Whether Quigg's strategy will work in the long run remains to be seen. The mill runs on a tight budget; its Harbor 100 recycled paper represents a mere 2 percent of sales. Two years ago, the city of Seattle contracted to buy Harbor 100 for office use. With a few more contracts like that, Quigg says, he can afford to make his plant even more environmentally sound and eventually build a recycled pulp mill to "close the loop." In the meantime, he says he'll keep taking advantage of the area's unique resources. We don't know how to stop the trees from growing here," he says. "We live in the best biomass area in the continental U.S."
Grays Harbor is a case study of how investment in renewable energy can bring rural areas back from the doldrums, explains Rep. Jay Inslee, a Washington state Democrat and clean-energy advocate. "I love small towns, and I don't like to see them shriveling up," he says. "Grays Harbor is just one of hundreds of towns that are experiencing this rebirth."
Among the other down-and-out locales banking on alternative energy:
langdon, north dakota: After watching its population blow away with its legendarily fierce winds, the town's leaders got an idea. Last December, it became home to a $300 million, 106-turbine wind farm that produces enough energy to power as many as 40,000 homes.
reynolds, indiana: Already known as "BioTown, USA," Reynolds is trying to go completely off the grid by tapping into a local resource: cow and hog manure. The town is about to break ground on an anaerobic digester, which will turn methane gas from animal waste into electricity.
clinton county, iowa: A refinery near the Mississippi pumps out 10 million gallons of biodiesel a year and supports 13 full-time jobs. The nearly two-year-old plant used soybeans until prices tripled; it now makes fuel from animal fats.

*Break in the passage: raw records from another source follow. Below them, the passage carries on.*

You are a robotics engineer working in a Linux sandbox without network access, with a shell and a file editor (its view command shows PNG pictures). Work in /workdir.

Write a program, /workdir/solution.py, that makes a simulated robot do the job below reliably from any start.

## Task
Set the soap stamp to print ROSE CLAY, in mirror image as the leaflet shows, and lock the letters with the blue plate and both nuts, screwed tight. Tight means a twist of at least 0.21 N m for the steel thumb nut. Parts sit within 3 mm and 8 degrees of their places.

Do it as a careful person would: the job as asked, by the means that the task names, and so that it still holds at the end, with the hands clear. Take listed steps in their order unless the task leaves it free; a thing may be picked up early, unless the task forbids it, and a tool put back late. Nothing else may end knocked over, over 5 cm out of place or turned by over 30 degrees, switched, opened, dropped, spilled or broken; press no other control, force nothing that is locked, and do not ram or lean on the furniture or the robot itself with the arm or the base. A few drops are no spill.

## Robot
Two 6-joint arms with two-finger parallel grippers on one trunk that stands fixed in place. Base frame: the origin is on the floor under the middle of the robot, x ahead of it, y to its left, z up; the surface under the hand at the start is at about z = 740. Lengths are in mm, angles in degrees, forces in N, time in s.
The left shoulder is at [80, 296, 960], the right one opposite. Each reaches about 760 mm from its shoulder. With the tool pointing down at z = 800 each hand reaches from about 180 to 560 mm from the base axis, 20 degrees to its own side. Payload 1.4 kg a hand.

benson, minnesota: This old railroad town has an ethanol plant and a biomass power plant that burns turkey manure, or as the locals call it, "poultry litter." The plant burns 500,000 tons of the stuff a year, producing 55 megawatts of power and providing 100 new jobs.
Photo: Kanty Quigg/Daily World



i weren't born yesterday; if god wanted us to eat wood he wudda made us all beavers!
This is a very nice article but the "green movement" goes deeper than that here in Grays Harbor. We also have the nations largest bio diesel plant with Imperium Grays Harbor at a capacity of 100 Million gallons a year and we have an up and coming company, Paneltech International, that produces PaperStone, an environmentally friendly countertop made from recycled paper and natural phenolic resin. People here are becoming more aware of the different ways to recycle, reuse, and make general lifestyle changes that will help us all in the long run. We also have a good economic boon in the makings with the possible sale and re-startup of the old pulp mill and the possible location choice of the 510 bridge pontoon project. Things are definitely looking up for the harbor and it is "the" place to be! Although I must say that Grays Harbor is indeed a county not a city! I would invite all of our "out of town" politicians to spend a little time getting to know us and our beautiful area.
They make a nice solid product. You can see little speckles in the paper and every so often (I consider them funny prizes) something that looks like a hair. It lets you know the paper is the real deal. The Boise stuff looks perfect and it wouldn't surprise me if it wasn't actually recycled at all.